La respuesta intuitiva (y por lo tanto descuidada) aquí es $1, pero la respuesta correcta es $1,05. Se dice que aquellos que dan la respuesta incorrecta tienen niveles más bajos de reflexión cognitiva y se puede inferir que confían en modos de pensamiento intuitivos. Podría decirse que usar una tarea como esta es más confiable que mirar las propensiones autoinformadas para el pensamiento crítico. Este último puede estar sujeto a sesgos de autopresentación como la deseabilidad social.

Este cuerpo de trabajo ha llevado a alejarse de la creencia de que las creencias ideológicas impulsan los juicios de noticias falsas. Sin embargo, en una serie de estudios que estoy escribiendo actualmente, nuestro equipo encuentra evidencia consistente de que las creencias en las noticias políticas son consistentes con una explicación ideológica.

A través de tres estudios en la versión preimpresa actual de nuestro proyecto, encontramos que los liberales y conservadores en los EE. UU., y aquellos que votaron a favor o en contra del Brexit en el Reino Unido, interpretan las noticias tanto reales como falsas como legítimas (o no). de una manera que sea consistente con su ideología.

Si una historia apoya la causa, es más probable que se considere legítima. Si apoya a la oposición, se duda de su legitimidad, independientemente de la verdad o falsedad de la historia. Un cuarto estudio que se está redactando actualmente replica este hallazgo una vez más.

Yendo más allá, encontramos que el narcisismo colectivo (la creencia en la supremacía moral y política del endogrupo ideológico) mejora este resultado. En oposición a las conclusiones de Pennycook y Rand, también encontramos evidencia de una interacción entre la necesidad de cognición y las ideologías de los participantes al juzgar las noticias.

En esto, cuando a alguien que se esfuerza por recopilar información antes de tomar una decisión se le muestran noticias falsas que respaldan la causa de su grupo interno, es más probable que lo juzgue como legítimo que un miembro del grupo interno con una puntuación más baja en este estilo cognitivo. Sin embargo, utilizamos una medida de autoinforme de la necesidad de cognición en lugar de una prueba de estilo cognitivo real, lo que deja este resultado abierto al desafío.

La combinación de estos hallazgos destaca la naturaleza multifacética de las creencias sobre noticias falsas y nos lleva a preguntarnos cómo podemos reducir el intercambio de noticias falsas.

Arreglando nuestro problema de noticias falsas

Afortunadamente, el trabajo de Pennycook y Rand también exploró cómo se puede disuadir a las personas de compartir noticias falsas.
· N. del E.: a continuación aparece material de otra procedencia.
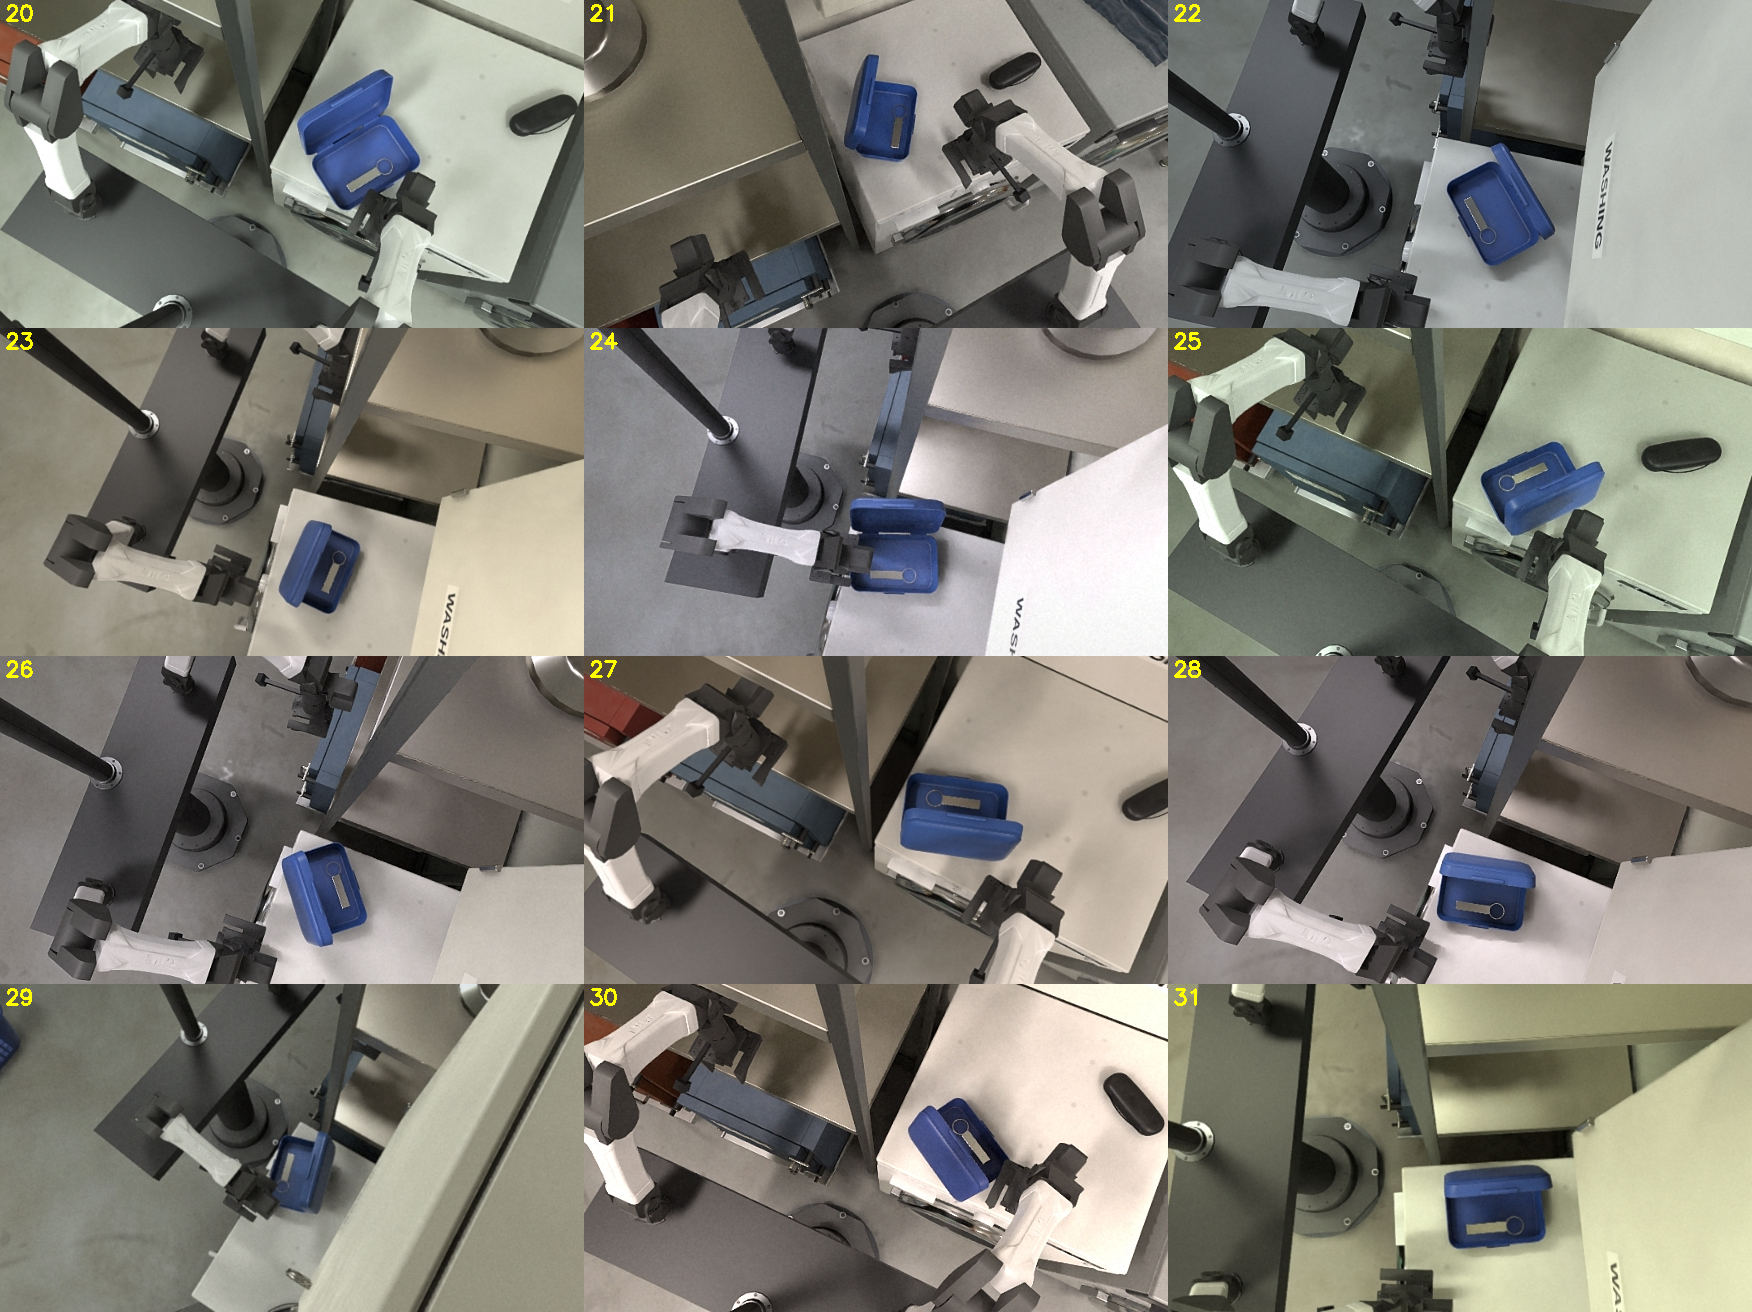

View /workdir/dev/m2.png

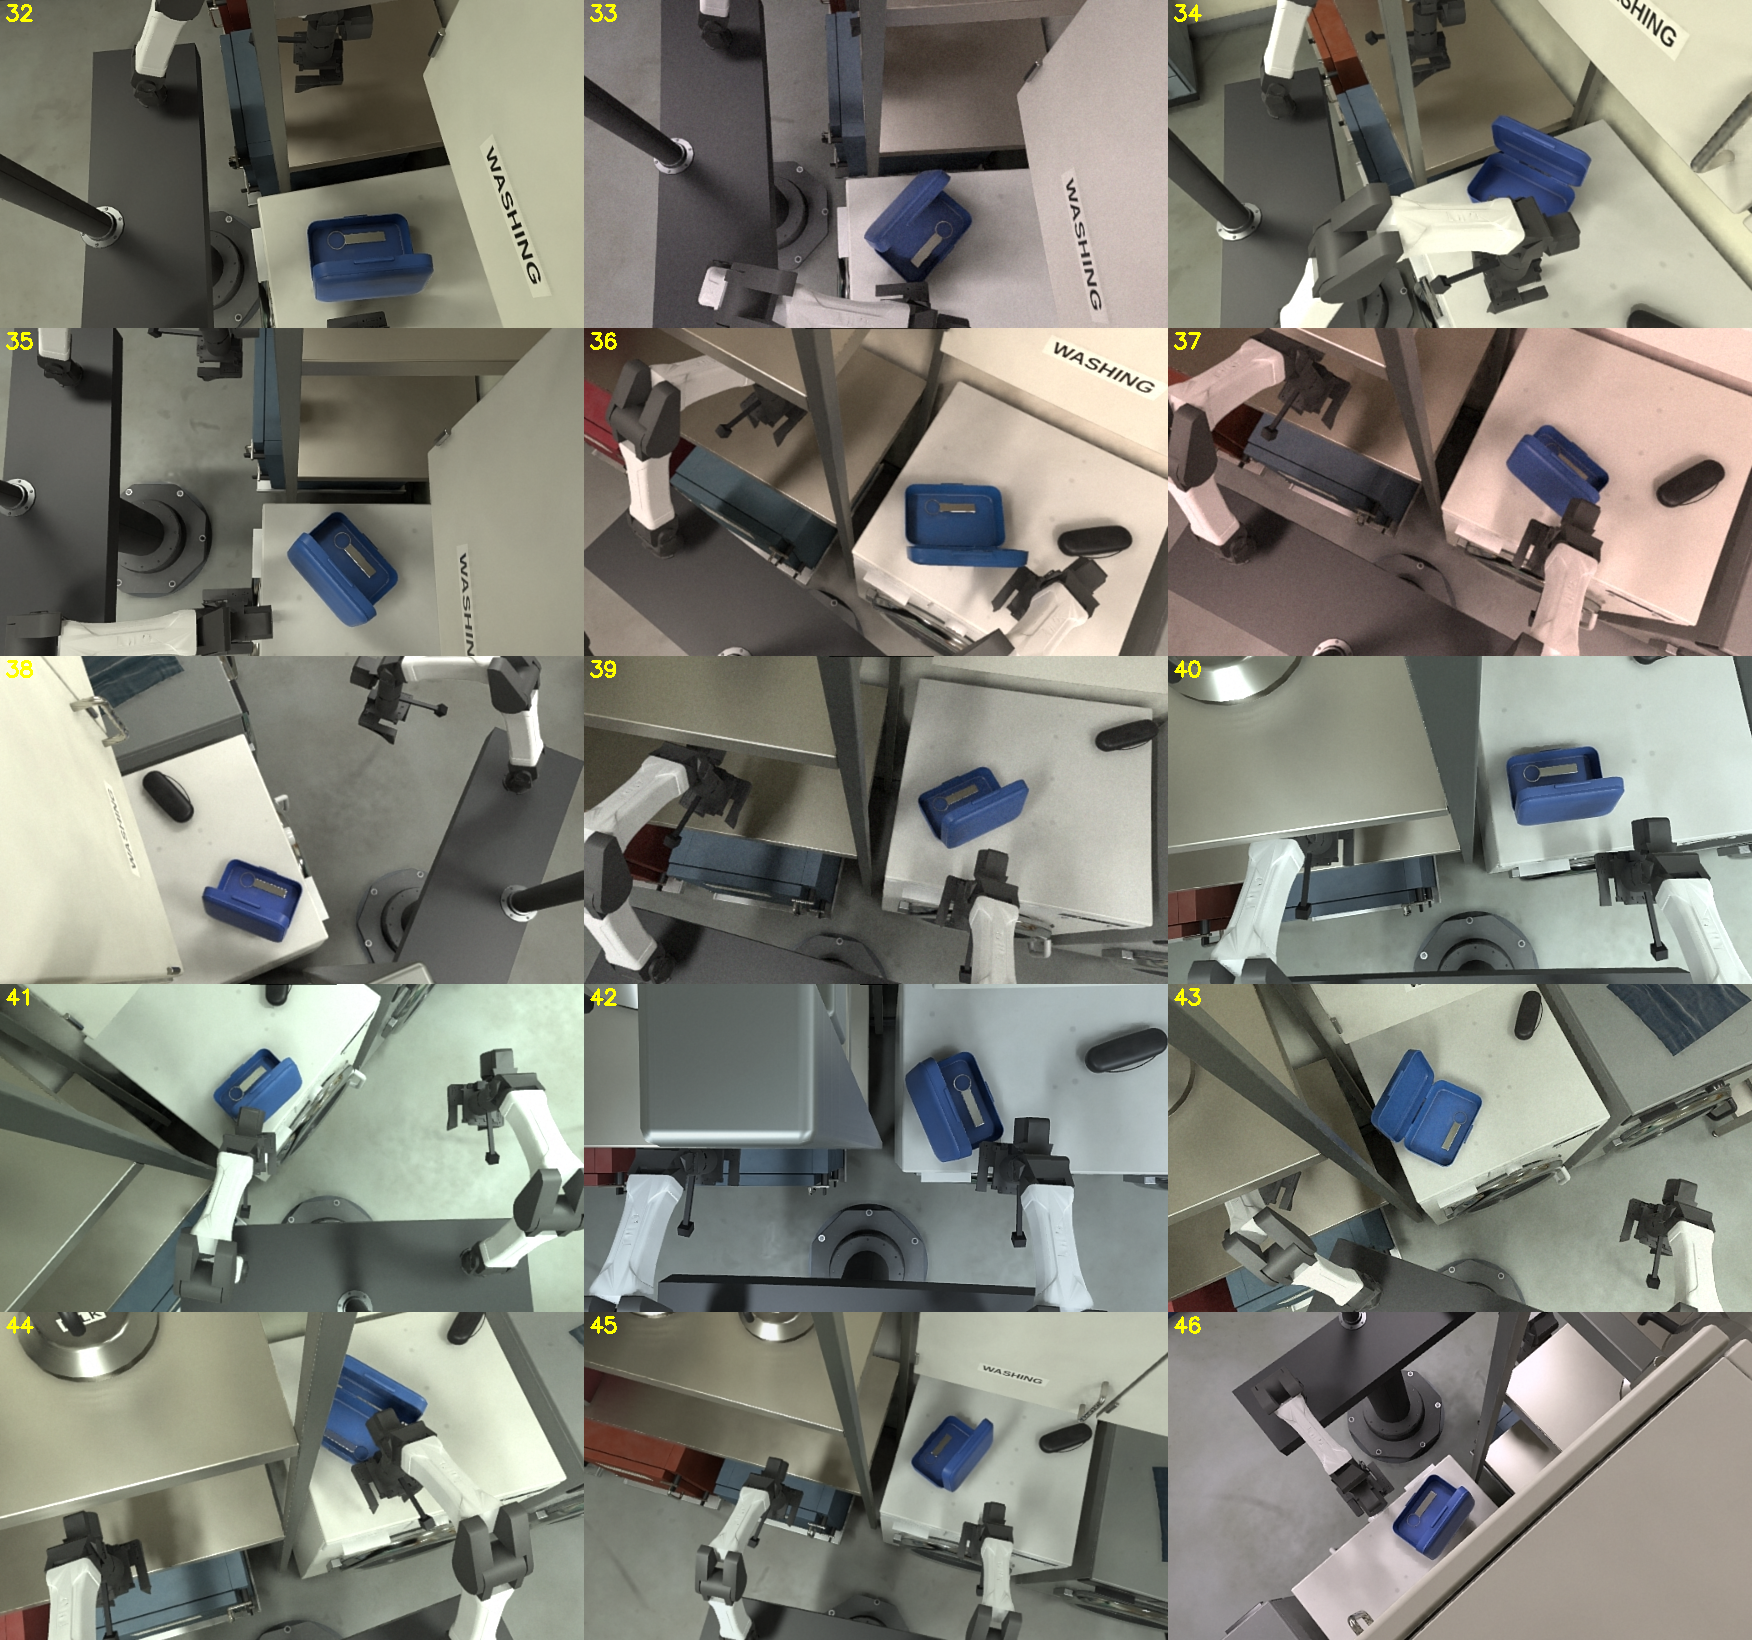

La estrategia más simple que parece ser efectiva es hacer que las personas se pregunten si algo es correcto antes de presionar el botón ‘compartir’.

Se ha demostrado que pedirles a las personas que consideren la precisión de una historia reduce el intercambio de noticias falsas en alrededor de veinte puntos porcentuales (del 57 % de probabilidades de compartir sin aviso al 39 % después de considerar la veracidad de una historia).

Pennycook y Rand también han hablado de la «sabiduría de las multitudes» como una forma de combatir las noticias falsas después de encontrar altos niveles de acuerdo en las calificaciones de legitimidad de las noticias entre liberales, conservadores y verificadores de hechos profesionales.

El uso de tales calificaciones puede (1) alentar a los lectores a considerar la precisión de las noticias y (2) informar a los algoritmos de las redes sociales en relación con las plataformas de ayuda sobre qué historias promocionar y cuáles enterrar.